The math is straightforward: multiply average purchase value by purchase frequency and customer lifespan, then apply your gross margin. For SaaS businesses, a customer paying €99/month for 3 years with 70% margins generates €2,494 in lifetime profit. Apply a 10% discount rate and the present value drops to €2,138 — still a powerful number for justifying retention investments.
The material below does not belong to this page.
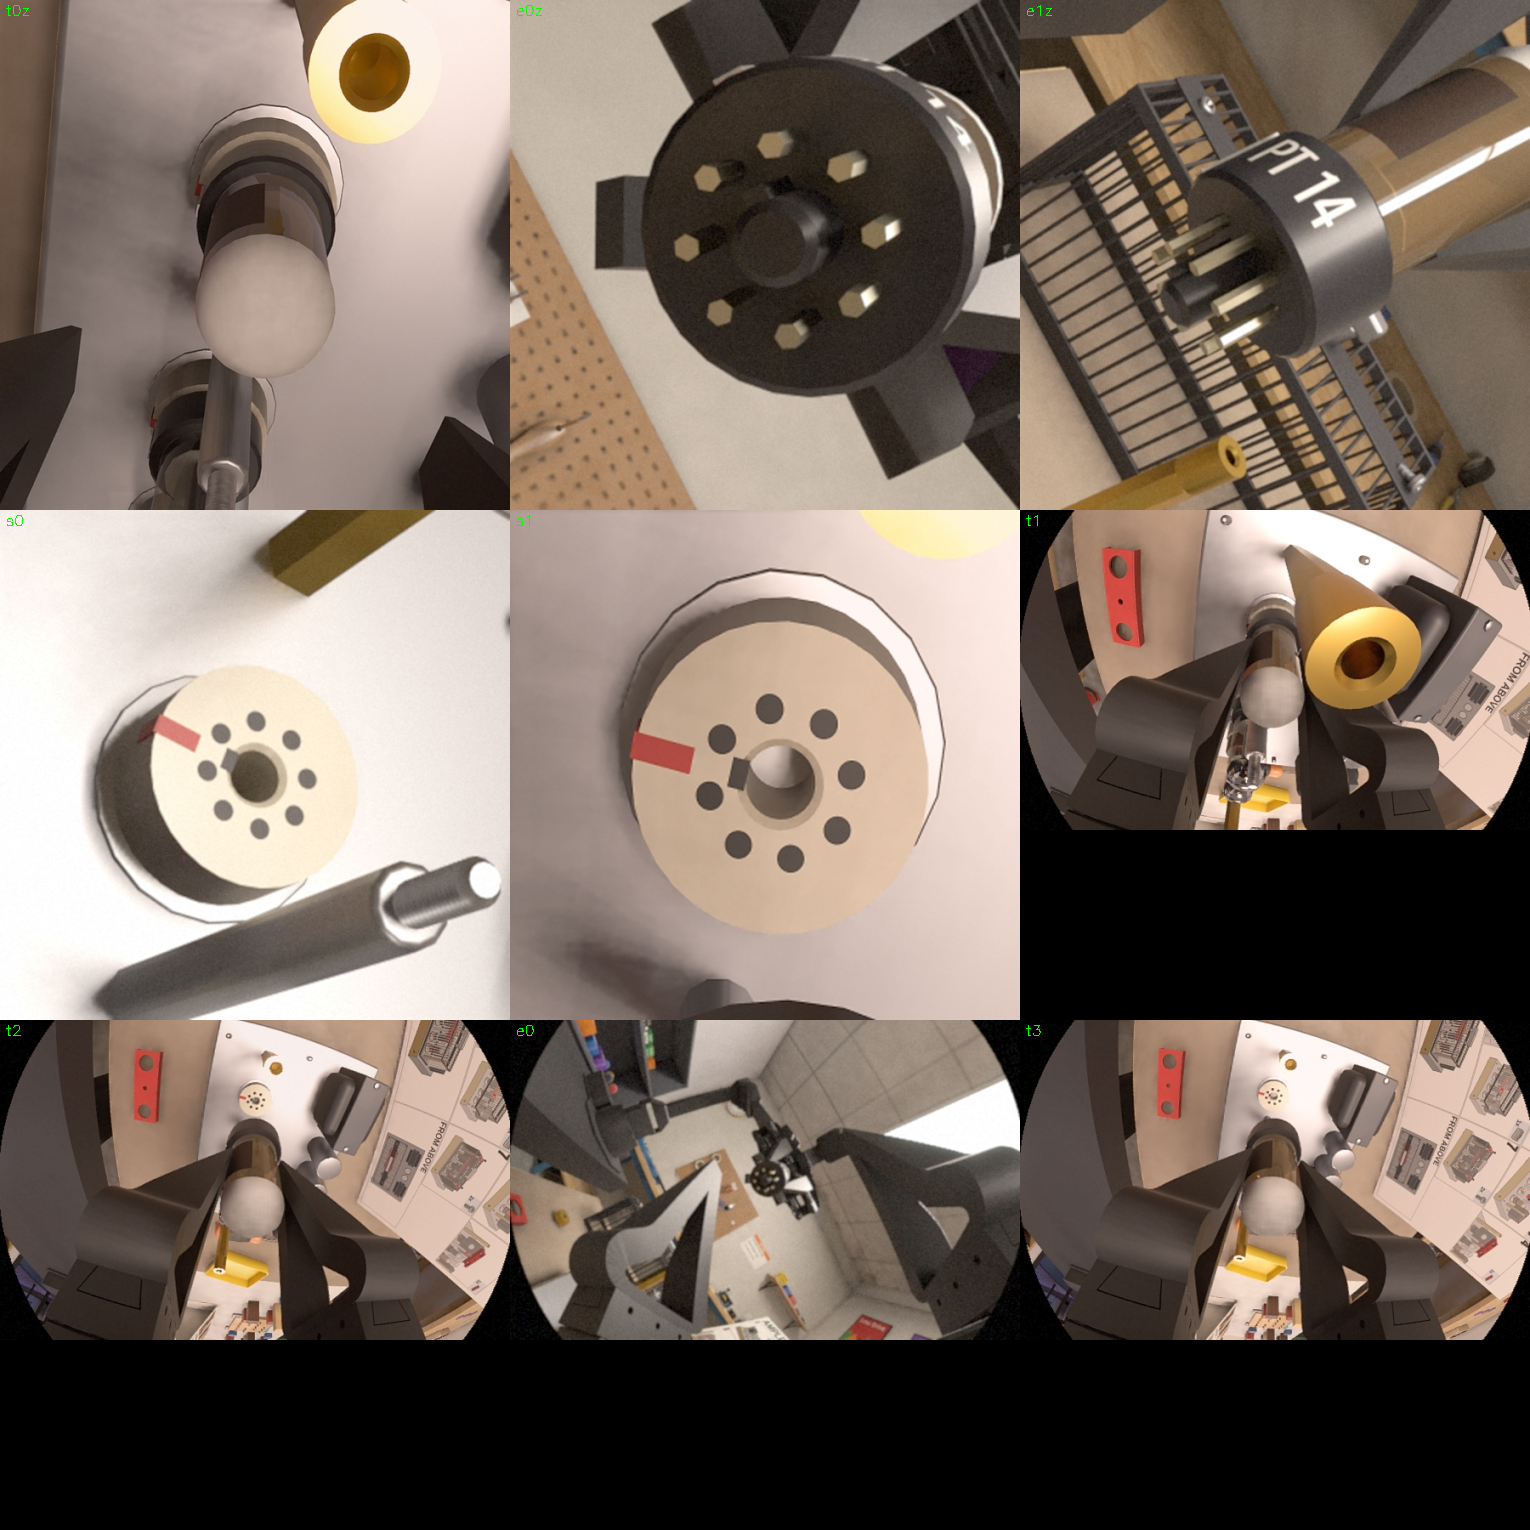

This calculator computes both nominal and discounted CLV, breaks down revenue by period, and evaluates your CLV:CAC ratio against industry benchmarks. Enter your metrics below to see exactly where your unit economics stand.
$243
Average CLV in SaaS (monthly revenue)
5x
Cost to acquire vs. retain a customer
25–95%
Profit increase from 5% retention boost
Calculate Your Customer Lifetime Value
Frequently Asked Questions
What is Customer Lifetime Value (CLV)?+
Customer Lifetime Value (CLV) is the total revenue a business can expect from a single customer account throughout their entire relationship. It factors in average purchase value, purchase frequency, customer lifespan, and profit margins. CLV helps businesses decide how much to invest in acquiring and retaining customers.
How do you calculate CLV?+
The standard CLV formula is: CLV = Average Purchase Value × Purchase Frequency × Customer Lifespan × Gross Margin. For a more accurate figure, you can apply a discount rate to account for the time value of money. For example, a SaaS customer paying €99/month for 3 years with 70% margin has a CLV of €2,494.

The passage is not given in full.